Menganggap Hasil Survei sebagai Kepastian Penjualan
Concept testing membantu mengurangi risiko, bukan menjamin keberhasilan produk.
Best Practice Product Concept Testing
Perusahaan dengan proses inovasi yang matang umumnya:
- menguji konsep sejak tahap awal;
- menggunakan target responden yang relevan;
- membandingkan beberapa konsep;
- mengukur beberapa indikator sekaligus;
- memasukkan faktor kompetitor;
- melakukan segmentasi hasil;
- menggabungkan data kuantitatif dan kualitatif;
- melakukan testing ulang setelah konsep diperbaiki.
Pendekatan ini menciptakan proses inovasi yang lebih evidence-based.
Dari Data Riset Menjadi Product Decision
Nilai terbesar Product Concept Testing bukan pada jumlah responden atau panjang laporan.
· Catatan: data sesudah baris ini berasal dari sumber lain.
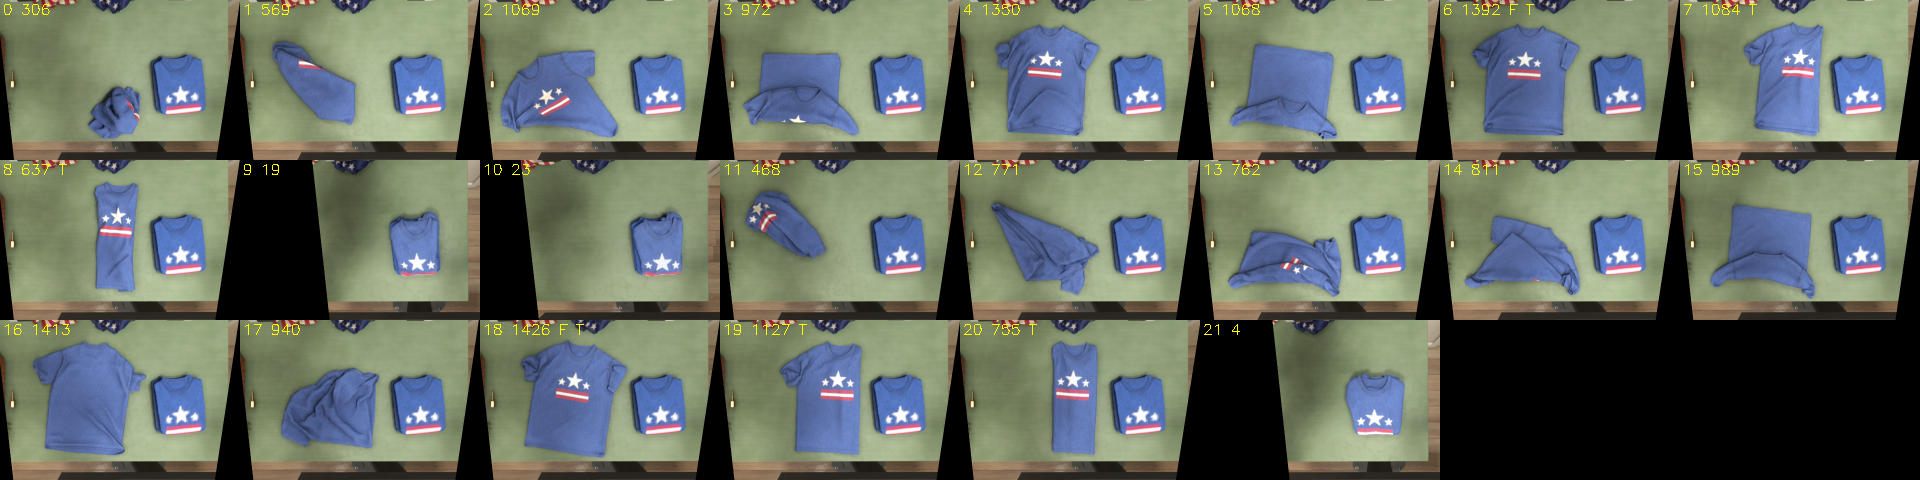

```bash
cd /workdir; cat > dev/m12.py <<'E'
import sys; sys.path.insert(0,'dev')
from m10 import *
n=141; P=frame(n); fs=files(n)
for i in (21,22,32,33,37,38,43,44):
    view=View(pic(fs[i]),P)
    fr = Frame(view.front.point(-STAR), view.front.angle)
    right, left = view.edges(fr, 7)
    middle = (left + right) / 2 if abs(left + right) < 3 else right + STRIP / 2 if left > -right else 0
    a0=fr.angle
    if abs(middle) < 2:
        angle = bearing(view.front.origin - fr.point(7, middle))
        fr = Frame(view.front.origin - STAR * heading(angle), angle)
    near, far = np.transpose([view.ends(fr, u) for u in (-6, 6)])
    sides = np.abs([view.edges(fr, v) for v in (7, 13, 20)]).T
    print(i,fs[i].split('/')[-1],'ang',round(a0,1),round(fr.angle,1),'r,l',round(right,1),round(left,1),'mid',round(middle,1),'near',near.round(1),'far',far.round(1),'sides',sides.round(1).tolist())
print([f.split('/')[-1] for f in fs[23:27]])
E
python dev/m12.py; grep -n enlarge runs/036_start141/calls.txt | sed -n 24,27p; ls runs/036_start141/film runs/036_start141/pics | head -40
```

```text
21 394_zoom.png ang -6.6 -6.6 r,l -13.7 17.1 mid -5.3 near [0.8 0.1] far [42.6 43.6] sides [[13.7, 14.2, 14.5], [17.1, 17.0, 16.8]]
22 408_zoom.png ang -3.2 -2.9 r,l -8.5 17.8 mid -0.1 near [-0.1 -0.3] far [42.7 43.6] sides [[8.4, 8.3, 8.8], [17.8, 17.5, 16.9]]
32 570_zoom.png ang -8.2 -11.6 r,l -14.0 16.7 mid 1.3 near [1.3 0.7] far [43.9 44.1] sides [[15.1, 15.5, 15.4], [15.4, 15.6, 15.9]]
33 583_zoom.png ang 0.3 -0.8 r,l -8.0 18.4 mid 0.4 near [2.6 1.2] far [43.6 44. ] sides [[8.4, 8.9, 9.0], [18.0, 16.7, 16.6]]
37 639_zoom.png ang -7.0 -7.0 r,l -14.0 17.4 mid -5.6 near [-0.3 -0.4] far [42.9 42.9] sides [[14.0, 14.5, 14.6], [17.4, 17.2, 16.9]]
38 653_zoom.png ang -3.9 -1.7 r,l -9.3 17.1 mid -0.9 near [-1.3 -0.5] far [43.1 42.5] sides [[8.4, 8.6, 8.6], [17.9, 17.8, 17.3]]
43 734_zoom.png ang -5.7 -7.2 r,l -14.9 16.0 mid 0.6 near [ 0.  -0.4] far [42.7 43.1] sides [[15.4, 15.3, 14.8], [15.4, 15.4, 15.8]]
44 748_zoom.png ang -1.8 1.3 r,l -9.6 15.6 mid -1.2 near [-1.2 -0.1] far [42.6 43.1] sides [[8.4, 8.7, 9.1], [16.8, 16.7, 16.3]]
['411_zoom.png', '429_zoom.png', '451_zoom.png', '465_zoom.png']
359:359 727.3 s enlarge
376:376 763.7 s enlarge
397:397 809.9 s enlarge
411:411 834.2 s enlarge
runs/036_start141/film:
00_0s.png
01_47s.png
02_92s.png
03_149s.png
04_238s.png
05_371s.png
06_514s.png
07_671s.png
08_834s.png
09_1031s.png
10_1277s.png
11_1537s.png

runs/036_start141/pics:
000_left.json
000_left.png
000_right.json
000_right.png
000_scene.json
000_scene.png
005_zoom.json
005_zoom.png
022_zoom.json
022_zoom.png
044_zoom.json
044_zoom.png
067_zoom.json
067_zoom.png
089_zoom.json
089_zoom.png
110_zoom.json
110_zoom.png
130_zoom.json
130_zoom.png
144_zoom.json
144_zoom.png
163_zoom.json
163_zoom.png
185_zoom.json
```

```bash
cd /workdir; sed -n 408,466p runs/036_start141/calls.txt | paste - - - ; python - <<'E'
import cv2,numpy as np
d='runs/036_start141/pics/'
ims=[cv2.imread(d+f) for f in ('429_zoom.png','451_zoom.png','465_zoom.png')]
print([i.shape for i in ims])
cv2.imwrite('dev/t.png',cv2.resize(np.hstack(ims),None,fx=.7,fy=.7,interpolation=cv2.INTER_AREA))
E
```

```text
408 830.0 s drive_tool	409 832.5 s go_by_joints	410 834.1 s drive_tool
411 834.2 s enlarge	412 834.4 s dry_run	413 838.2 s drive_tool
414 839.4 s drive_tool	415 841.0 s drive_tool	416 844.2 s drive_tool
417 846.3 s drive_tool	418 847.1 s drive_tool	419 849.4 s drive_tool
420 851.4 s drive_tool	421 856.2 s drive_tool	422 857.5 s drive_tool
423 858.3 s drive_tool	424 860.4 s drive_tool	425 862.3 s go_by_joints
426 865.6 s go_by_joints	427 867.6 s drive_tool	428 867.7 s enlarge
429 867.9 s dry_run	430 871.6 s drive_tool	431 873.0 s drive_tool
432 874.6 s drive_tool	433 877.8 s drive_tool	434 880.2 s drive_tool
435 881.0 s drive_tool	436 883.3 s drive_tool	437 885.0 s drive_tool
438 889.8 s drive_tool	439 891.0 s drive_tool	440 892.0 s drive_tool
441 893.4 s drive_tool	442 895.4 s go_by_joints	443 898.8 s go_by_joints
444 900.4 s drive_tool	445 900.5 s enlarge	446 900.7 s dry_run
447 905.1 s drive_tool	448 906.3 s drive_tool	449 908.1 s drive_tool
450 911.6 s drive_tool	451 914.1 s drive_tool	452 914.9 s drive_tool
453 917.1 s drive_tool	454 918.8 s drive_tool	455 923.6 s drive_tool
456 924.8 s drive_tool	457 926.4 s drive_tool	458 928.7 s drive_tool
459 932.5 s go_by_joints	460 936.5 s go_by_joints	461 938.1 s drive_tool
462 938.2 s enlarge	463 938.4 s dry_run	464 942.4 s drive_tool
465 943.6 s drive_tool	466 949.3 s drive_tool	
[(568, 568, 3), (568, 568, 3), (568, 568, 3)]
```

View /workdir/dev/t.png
Nilainya terletak pada kemampuan menjawab:
Apa yang harus dilakukan perusahaan setelah mengetahui hasil penelitian?
Misalnya:
Finding:
Konsep menarik tetapi manfaat belum dipahami.
Insight:
Value proposition belum dikomunikasikan secara sederhana.
Action:
Sederhanakan pesan utama produk.
Atau:
Finding:
Purchase intent tinggi pada konsumen usia tertentu.
Insight:
Segmen tersebut memiliki kebutuhan yang lebih kuat terhadap solusi yang ditawarkan.
Action:
Prioritaskan segmen tersebut sebagai target awal.
Dengan pola Finding → Insight → Action, penelitian menjadi alat pengambilan keputusan.